A los monjes la crisis económica los puso contra las cuerdas. Mucha gente dejó de poder pagarse el lujo de meditar y las cuentas del dojo no cierran.
El sábado de mi introducción, al terminar la ceremonia, Toshi pidió que los antiguos se quedaran porque había que discutir cuestiones referidas al futuro del dojo. A los monjes también la crisis económica los puso contra las cuerdas. Mucha gente dejó de poder pagarse el lujo de meditar y las cuentas del dojo no cierran como para renovar un contrato de alquiler cada vez más oneroso. Los monjes enfrentan la decisión de tener que dejar el local de la calle Gurruchaga y mudar el dojo, otra vez, al living de Toshi, a pocas cuadras de allí, sobre la avenida Scalabrini Ortiz, donde ya funcionó durante un tiempo, hace unos años.
El iniciado
Al día siguiente de la práctica, el dolor en hombros y espalda era intenso, sobre todo cuando intentaba retomar algo de la postura. Resultó que había estado haciendo un esfuerzo enorme para permanecer relajado y ahora las fibras estaban resentidas. Con el tiempo y la constancia, se va haciendo más fácil y llevadero. Para los más fanáticos hay práctica casi todos los días. A las siete de la mañana y a las siete de la tarde, de martes a viernes; sábados y domingos a las once.
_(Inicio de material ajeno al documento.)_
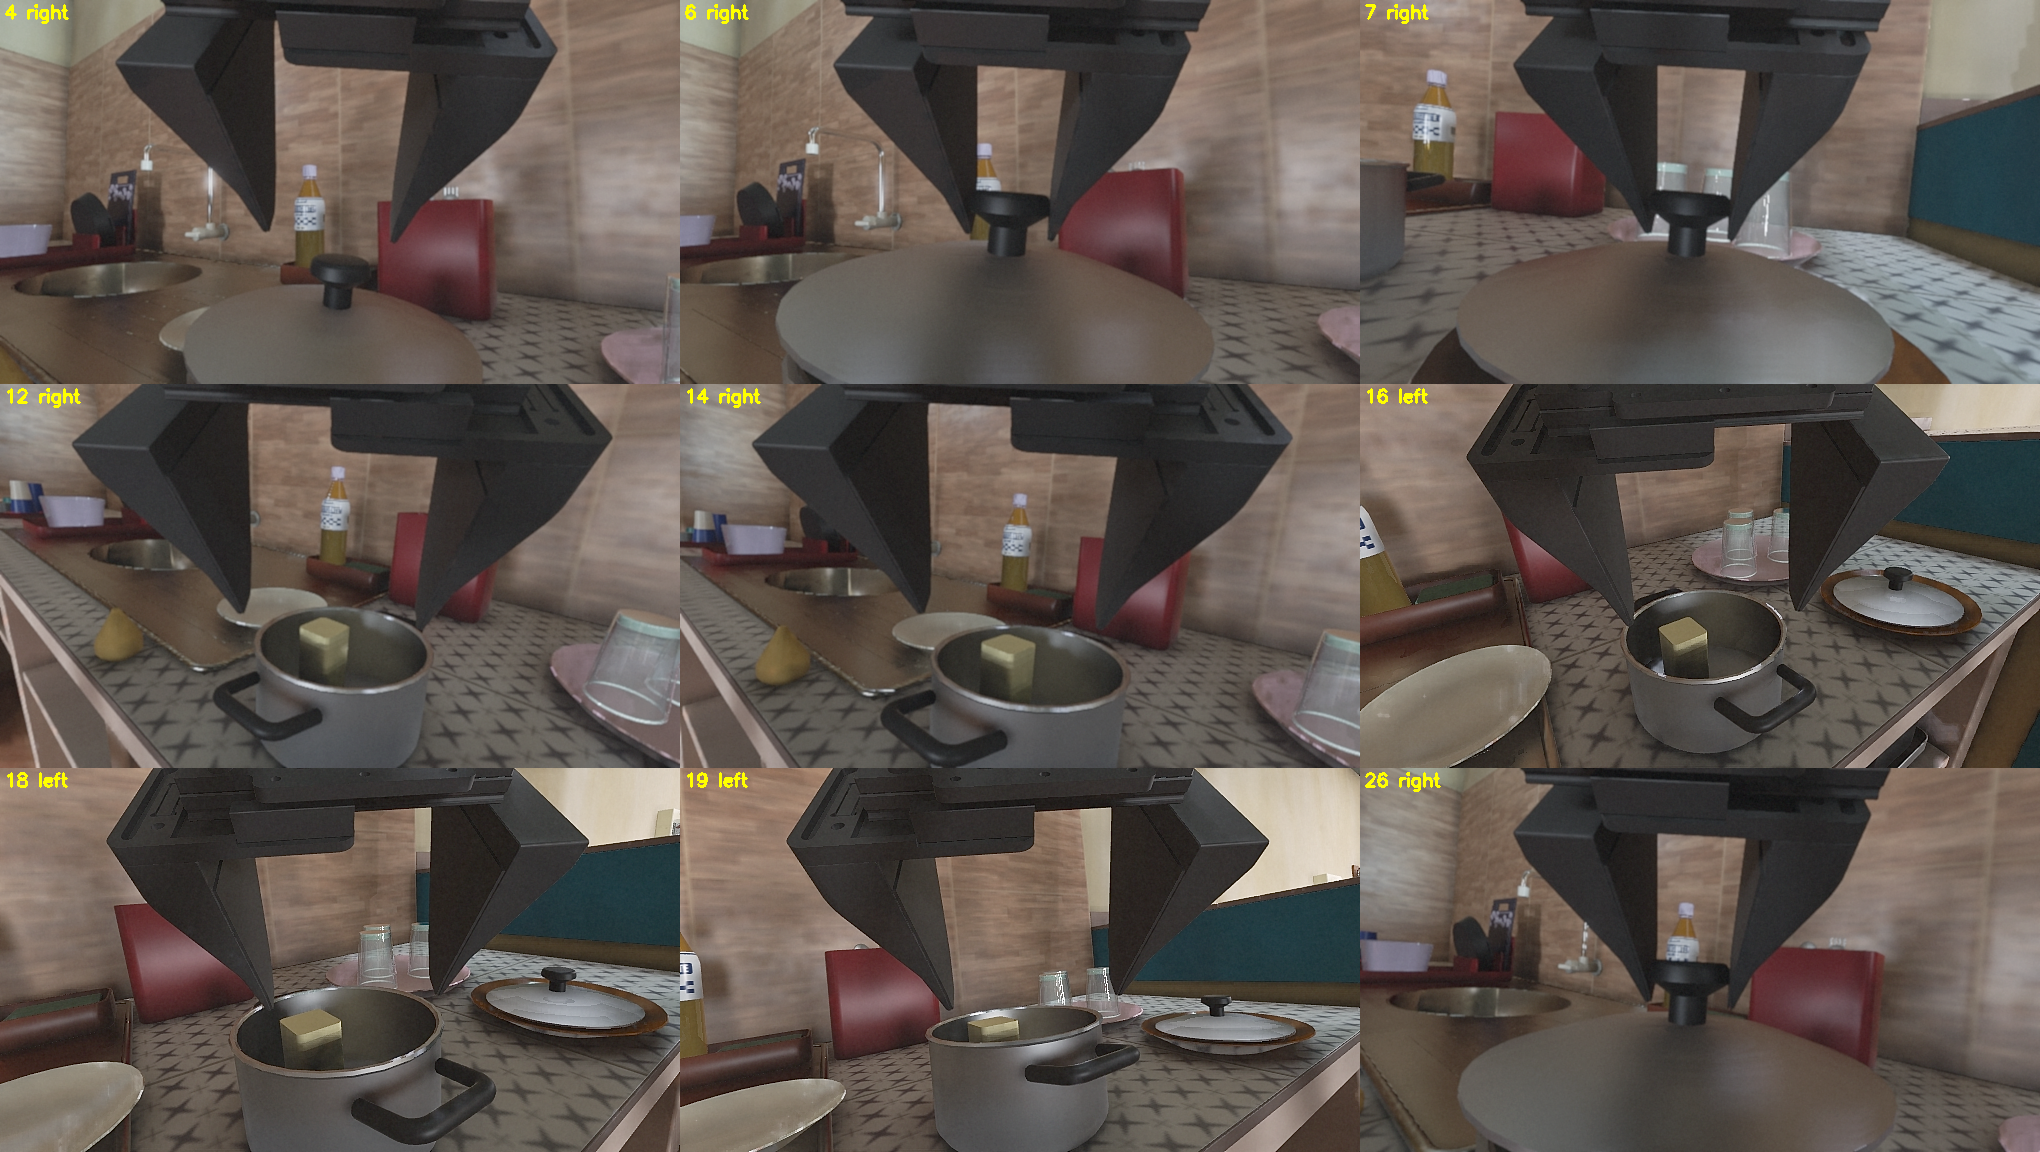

Esa semana volví a meditar a las siete AM de un día jueves. Previsiblemente éramos muy pocos, apenas cuatro. Éramos La Chiqui, una monja llamada Juliana –a la que le tocaba oficiar de kyosakuman– un muchacho muy joven, que practica desde hace un año y medio, y yo. Al zazen de la mañana los días hábiles le sigue un desayuno de campeones que se llama Guenmai y es una sopa de verduras muy cocidas con arroz integral, que se come de un cuenco, se condimenta con salsa de soja y semillas de sésamo tostado y se baja con un tecito caliente servido en el mismo cuenco. Una obra maestra del minimalismo gastronómico, con al menos ocho siglos de tradición a sus espaldas. Ese día fue notable la energía durante la mañana.Fui, vine, hice cosas, de excelente humor y con sorprendente eficacia. Algo de todo esto comenzaba a hacer efecto.
La siguiente pantalla en la vida monástica del budismo zen será asistir a una sesshin, esto es: un retiro espiritual. Se llevan a cabo en forma periódica y en distintas locaciones. Constan de cuatro zazenes al día. Se puede ir en carpa o se paga extra para dormir en un dormitorio común. En Argentina las más importantes se realizan en el templo Shobogenji de Capilla del Monte, Córdoba. Entre cada zazen se practica el samu, esto es: la división comunitaria del trabajo. Se realizan tareas que tienen que ver con el mantenimiento del lugar y la obtención de alimentos, con absoluto respeto por el medioambiente y la misma actitud de espíritu que el zazen: presentes, aquí, ahora, observando.
Entre bodhisattvas, monjes y maestros, el trato es casi siempre amable y cordial. Las necesidades se resuelven en forma expeditiva, a media voz, casi como si no hiciera falta hablar de esas cosas. En el dojo se dictan, además, clases de caligrafía, de confección, de yoga, masajes y un curso de introducción al budismo, a cargo de Toshi.
Entre práctica y práctica, eso que se da en llamar la vida, se va contagiando del espíritu zen. Me acuerdo de enderezar la espalda y mi actitud hacia el mundo cambia. Y pongo la conciencia en modo observación. El aire entra, el aire sale. ¿Qué hay que hacer? Yo lo hago. Sin expectativas, mushotoku.